You know as the viewer, that something has to happen and the underlying friction between the women leads to a terrible moment when the boat, the guide and the women are thrown into the river and disappear into the rapids. The women find each other on the banks, but their guide is missing and without knowledge of the river or nature, they are left to fend for themselves that night. When Guy does not show by the next morning, they come to the shocking realization that they are on their own and that they need each other.

As with all good hero stories, each of the characters finds herself as well as her strengths. Some emotional scenes where disclosure to the others leads to liberation and intimacy, and this cleansing has every woman experiencing herself in a new way.

The film hosts some recognized faces and also new talent. I enjoyed each performance because the characters were seamless. I found it difficult to tell the actress and the character  apart and so give kudos to the actresses for their performances. I can not say much about the guide, his character had a small role to play, and he did not really have a chance to show off his talent.

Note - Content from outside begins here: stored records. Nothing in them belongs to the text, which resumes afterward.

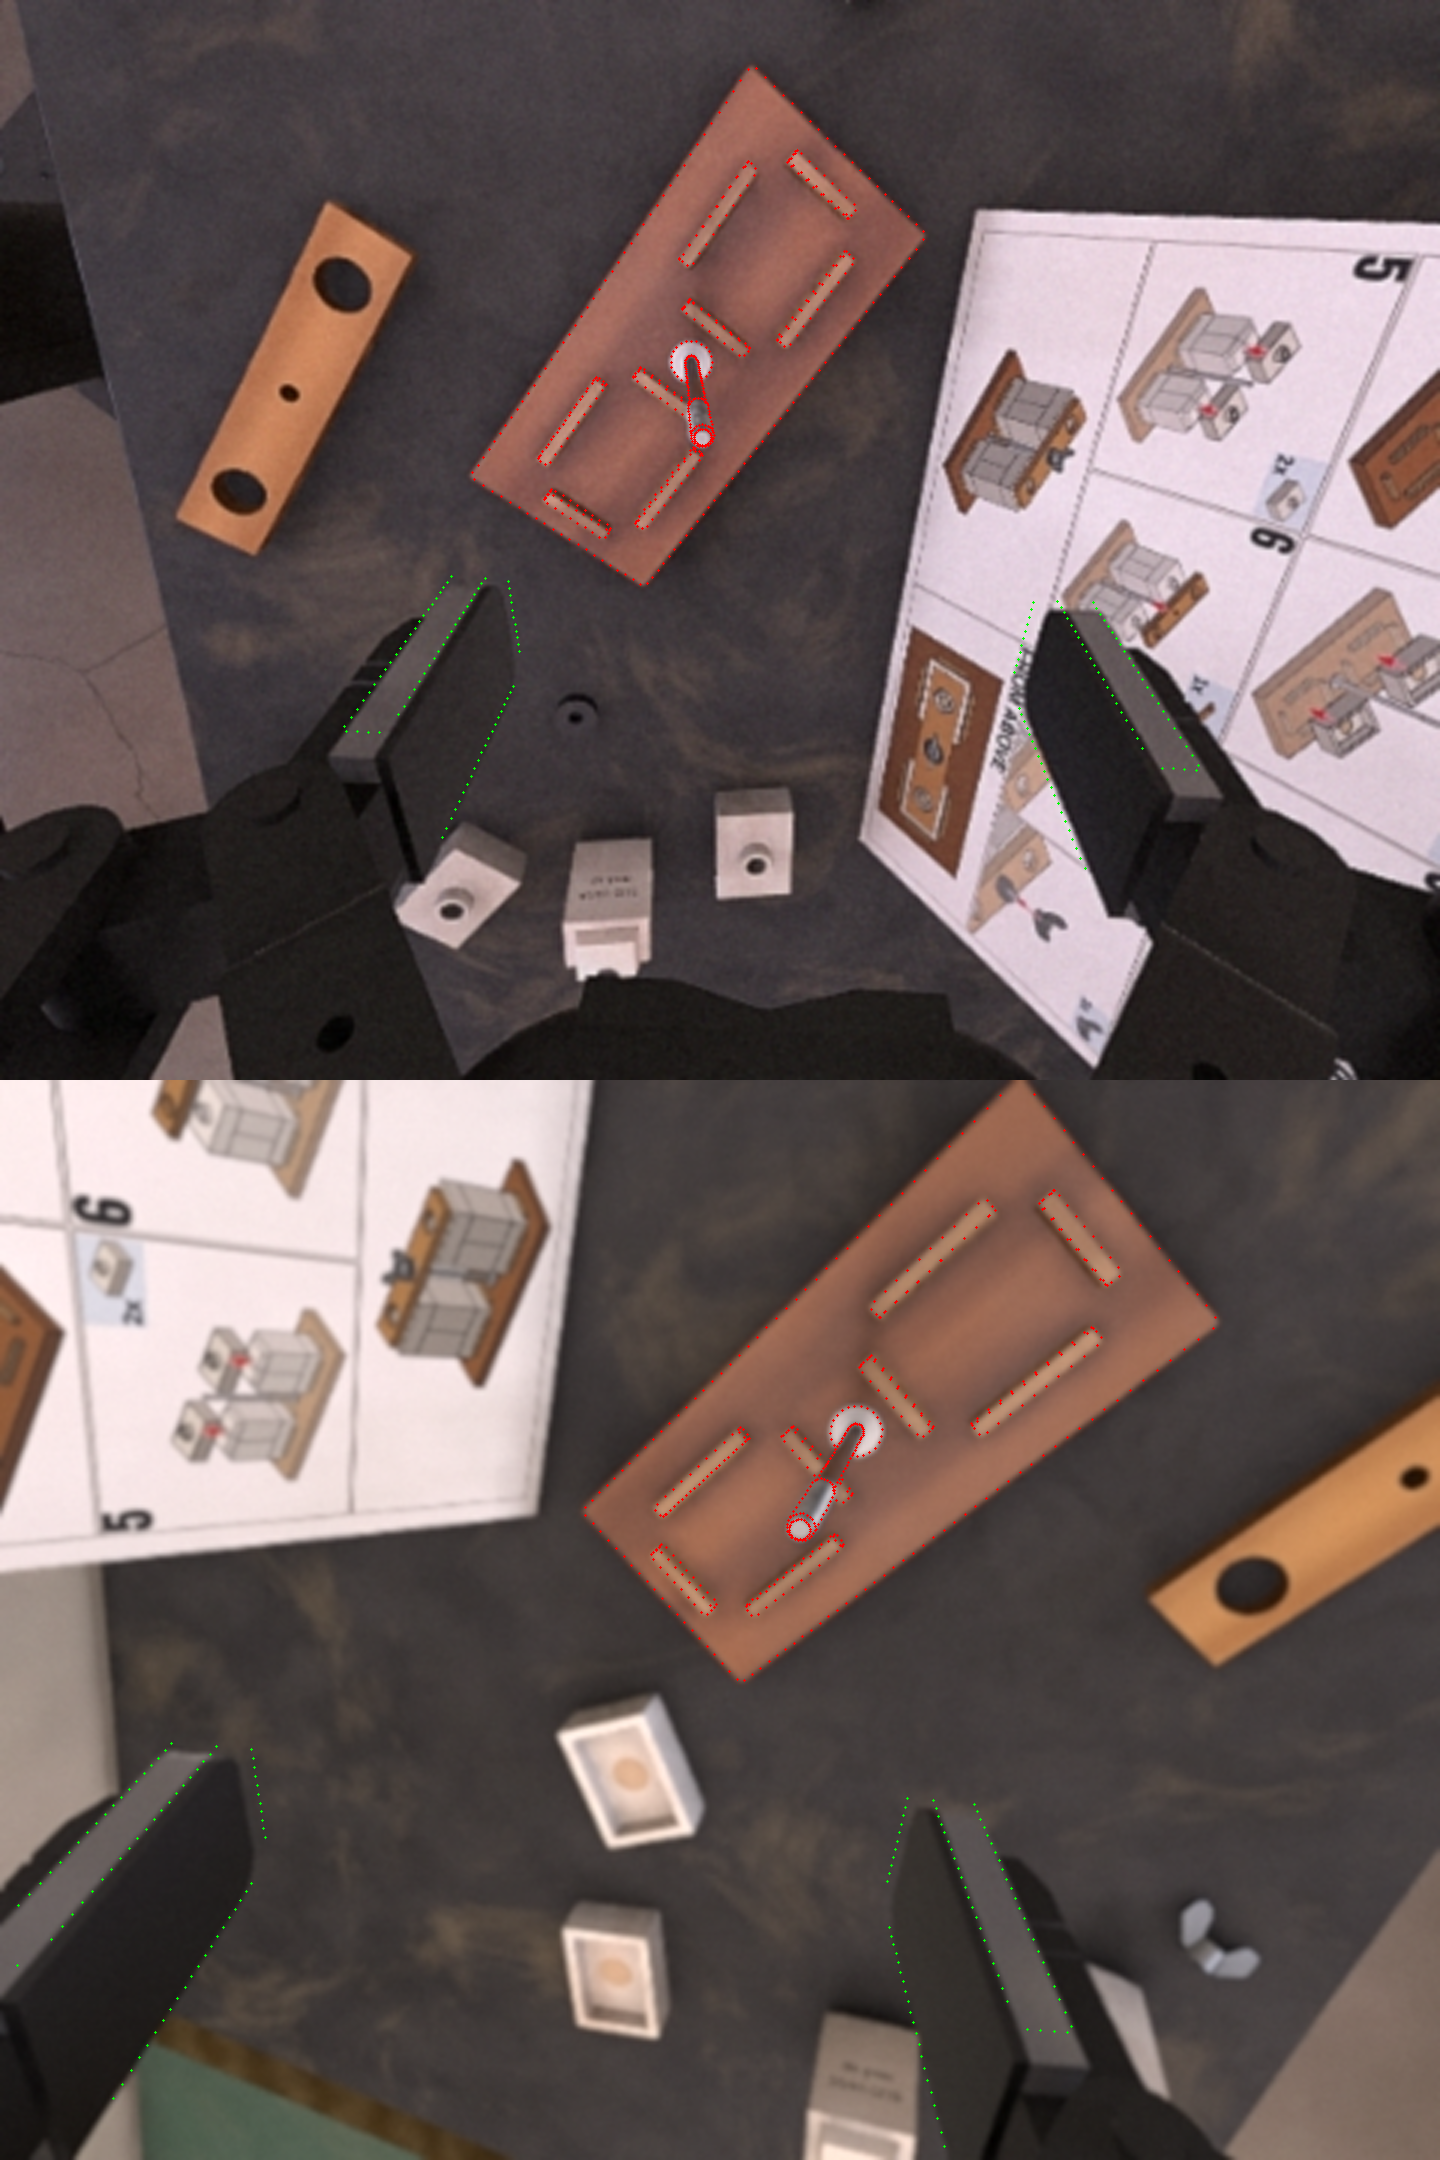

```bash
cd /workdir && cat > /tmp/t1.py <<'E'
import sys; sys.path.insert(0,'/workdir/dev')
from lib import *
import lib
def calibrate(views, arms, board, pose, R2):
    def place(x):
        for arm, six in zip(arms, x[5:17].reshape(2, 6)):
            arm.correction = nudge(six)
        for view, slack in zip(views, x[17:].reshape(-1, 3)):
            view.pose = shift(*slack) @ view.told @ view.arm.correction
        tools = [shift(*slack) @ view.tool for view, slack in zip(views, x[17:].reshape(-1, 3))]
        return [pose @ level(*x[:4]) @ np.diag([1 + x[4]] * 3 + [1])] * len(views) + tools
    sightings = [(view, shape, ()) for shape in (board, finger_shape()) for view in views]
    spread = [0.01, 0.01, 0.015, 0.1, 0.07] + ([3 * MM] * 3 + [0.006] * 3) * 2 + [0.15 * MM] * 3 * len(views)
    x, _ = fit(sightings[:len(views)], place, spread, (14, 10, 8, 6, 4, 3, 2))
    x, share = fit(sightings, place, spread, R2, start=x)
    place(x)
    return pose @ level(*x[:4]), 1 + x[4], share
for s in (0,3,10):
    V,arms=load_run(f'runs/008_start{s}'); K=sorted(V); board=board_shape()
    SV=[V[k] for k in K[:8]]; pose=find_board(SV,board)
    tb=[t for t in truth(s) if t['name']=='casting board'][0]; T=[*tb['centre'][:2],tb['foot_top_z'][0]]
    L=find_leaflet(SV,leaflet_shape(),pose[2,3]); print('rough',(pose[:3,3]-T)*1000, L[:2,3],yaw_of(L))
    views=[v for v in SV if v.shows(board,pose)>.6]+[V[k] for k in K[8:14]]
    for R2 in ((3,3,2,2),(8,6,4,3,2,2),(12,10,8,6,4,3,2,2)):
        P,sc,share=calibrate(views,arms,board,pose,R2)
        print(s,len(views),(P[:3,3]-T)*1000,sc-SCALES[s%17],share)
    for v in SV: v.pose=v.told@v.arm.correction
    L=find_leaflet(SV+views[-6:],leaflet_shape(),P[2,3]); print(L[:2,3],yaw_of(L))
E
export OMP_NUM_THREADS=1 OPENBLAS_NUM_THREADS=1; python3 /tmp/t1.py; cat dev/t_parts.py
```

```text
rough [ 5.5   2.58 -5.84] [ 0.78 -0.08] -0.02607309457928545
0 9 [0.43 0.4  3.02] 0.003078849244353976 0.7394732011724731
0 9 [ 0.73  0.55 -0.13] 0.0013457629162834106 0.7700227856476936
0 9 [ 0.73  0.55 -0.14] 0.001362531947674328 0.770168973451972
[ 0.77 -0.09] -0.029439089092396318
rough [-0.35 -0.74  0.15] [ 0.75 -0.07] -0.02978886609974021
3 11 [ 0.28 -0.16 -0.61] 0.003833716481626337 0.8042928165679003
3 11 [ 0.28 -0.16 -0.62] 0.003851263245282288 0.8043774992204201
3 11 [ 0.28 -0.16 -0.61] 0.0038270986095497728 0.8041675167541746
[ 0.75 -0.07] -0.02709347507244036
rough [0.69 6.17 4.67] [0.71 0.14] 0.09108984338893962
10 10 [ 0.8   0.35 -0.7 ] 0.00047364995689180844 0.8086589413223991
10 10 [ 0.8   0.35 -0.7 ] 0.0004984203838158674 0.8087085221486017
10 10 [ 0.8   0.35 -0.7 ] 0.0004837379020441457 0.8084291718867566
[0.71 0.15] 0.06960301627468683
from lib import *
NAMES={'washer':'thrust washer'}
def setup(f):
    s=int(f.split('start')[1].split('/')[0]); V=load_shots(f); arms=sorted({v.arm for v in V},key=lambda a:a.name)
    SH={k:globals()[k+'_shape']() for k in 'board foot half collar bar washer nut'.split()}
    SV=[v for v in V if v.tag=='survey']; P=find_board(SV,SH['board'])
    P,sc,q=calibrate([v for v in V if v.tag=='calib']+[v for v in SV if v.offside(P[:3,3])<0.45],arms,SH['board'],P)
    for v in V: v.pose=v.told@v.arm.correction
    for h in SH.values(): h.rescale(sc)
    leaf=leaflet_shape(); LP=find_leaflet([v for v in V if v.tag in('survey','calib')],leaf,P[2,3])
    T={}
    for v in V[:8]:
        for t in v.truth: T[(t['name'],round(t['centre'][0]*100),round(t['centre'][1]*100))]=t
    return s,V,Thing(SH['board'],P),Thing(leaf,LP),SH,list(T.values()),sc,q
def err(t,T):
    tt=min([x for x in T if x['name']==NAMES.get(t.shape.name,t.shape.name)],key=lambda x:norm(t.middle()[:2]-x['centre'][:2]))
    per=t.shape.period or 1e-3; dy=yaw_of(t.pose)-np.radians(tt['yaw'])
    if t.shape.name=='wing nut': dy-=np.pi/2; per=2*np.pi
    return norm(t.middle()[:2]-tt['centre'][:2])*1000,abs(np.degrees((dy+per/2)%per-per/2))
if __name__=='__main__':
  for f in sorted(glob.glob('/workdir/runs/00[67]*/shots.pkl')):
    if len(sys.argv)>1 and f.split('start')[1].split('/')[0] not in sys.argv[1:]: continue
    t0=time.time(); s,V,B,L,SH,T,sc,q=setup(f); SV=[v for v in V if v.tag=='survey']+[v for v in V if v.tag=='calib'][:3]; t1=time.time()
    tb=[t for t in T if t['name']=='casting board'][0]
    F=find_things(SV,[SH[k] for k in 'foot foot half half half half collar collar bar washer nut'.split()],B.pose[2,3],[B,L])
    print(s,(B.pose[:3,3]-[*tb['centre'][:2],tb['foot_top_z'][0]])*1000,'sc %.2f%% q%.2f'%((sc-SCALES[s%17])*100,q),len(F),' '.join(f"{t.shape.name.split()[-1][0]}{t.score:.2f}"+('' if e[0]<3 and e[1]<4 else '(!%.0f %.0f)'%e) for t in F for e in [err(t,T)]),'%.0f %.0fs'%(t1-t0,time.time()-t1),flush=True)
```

At this point, the storytelling stops to avoid spoilers, and I tell you how much I enjoyed this Afrikaans “chick flick” movie. As an English-speaking South African, I have developed a sincere appreciation for the Afrikaans way of telling a story. It’s subtle, not over the top and real. The gentleness and compassion for the fractured parts in every woman will not fail to touch even the most hardened female heart – we cannot help but recognize ourselves in these women. The storytelling is honest and straightforward, and for this reason, I can applaud another Afrikaans film this year.